Expenses: 0.47 percent (includes 11-basis-point fee waiver)

The Long-Term Care ETF (OLD)

One of the most well-traveled investing megatrends is the aging of America’s baby boomers, as well as growing elderly populations across the rest of the world. Janus Henderson’s OLD ETF targets the sector most likely to benefit — real estate, especially senior care and other medical property operators. Top holdings are a who’s who of senior housing, including Ventas (VTR), Welltower (HCN) and HCP (HCP), but also international players such as Europe’s Orpea and New Zealand’s Ryman Healthcare. In fact, OLD has a substantial international allocation at about 25 percent of the fund’s weight. Janus’ fund also has small holdings in biotech and medical products companies.

Expenses: 0.5 percent

Genomic Revolution Multi-Sector ETF (ARKG)

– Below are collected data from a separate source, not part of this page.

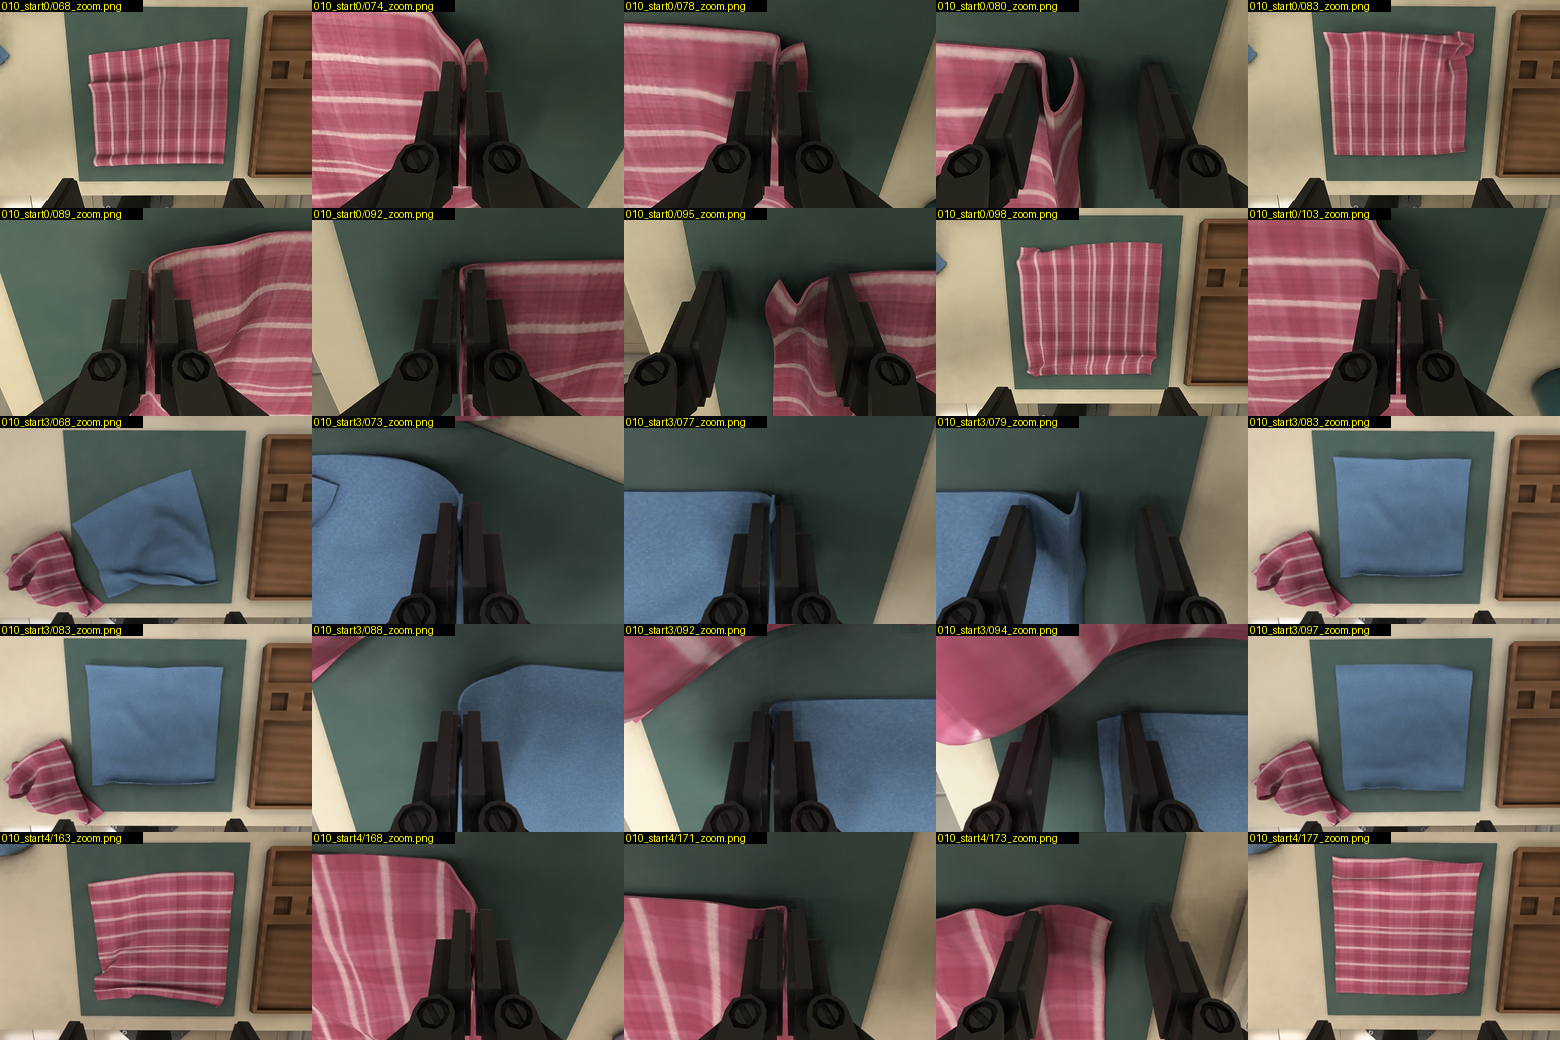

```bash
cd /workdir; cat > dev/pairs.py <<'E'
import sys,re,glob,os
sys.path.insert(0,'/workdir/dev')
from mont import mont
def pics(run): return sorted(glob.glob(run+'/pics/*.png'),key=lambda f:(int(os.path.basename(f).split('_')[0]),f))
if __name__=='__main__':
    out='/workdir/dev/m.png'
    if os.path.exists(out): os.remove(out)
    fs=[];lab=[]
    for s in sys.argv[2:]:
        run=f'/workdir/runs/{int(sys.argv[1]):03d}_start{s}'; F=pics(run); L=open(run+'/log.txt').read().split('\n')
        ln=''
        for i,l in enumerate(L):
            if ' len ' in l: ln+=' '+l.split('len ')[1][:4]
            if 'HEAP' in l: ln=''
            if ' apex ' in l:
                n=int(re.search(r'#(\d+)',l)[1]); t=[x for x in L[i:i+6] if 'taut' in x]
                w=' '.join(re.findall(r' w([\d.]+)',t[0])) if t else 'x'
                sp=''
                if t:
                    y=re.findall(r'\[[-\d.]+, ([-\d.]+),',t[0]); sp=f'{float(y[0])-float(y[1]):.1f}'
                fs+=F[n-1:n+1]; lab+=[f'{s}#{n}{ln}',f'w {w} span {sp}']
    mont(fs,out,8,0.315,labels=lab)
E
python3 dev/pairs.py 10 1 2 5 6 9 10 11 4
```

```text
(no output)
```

Last is a similarly minded company as OLD, but with a much different focus. ARKG also invests in companies seeking to extend and improve human life, but it does so through holdings that benefit from genomics. That includes involvement in molecular diagnostics, stem cells, instrumentation and gene therapy, among other things. Top holdings include innovators such as genomic analysis diagnostics developer Foundation Medicine (FMI), whose products help cancer testing; genome sequencing specialist Illumina (ILMN); and Invitae (NVTA), which offers affordable genetic testing solutions.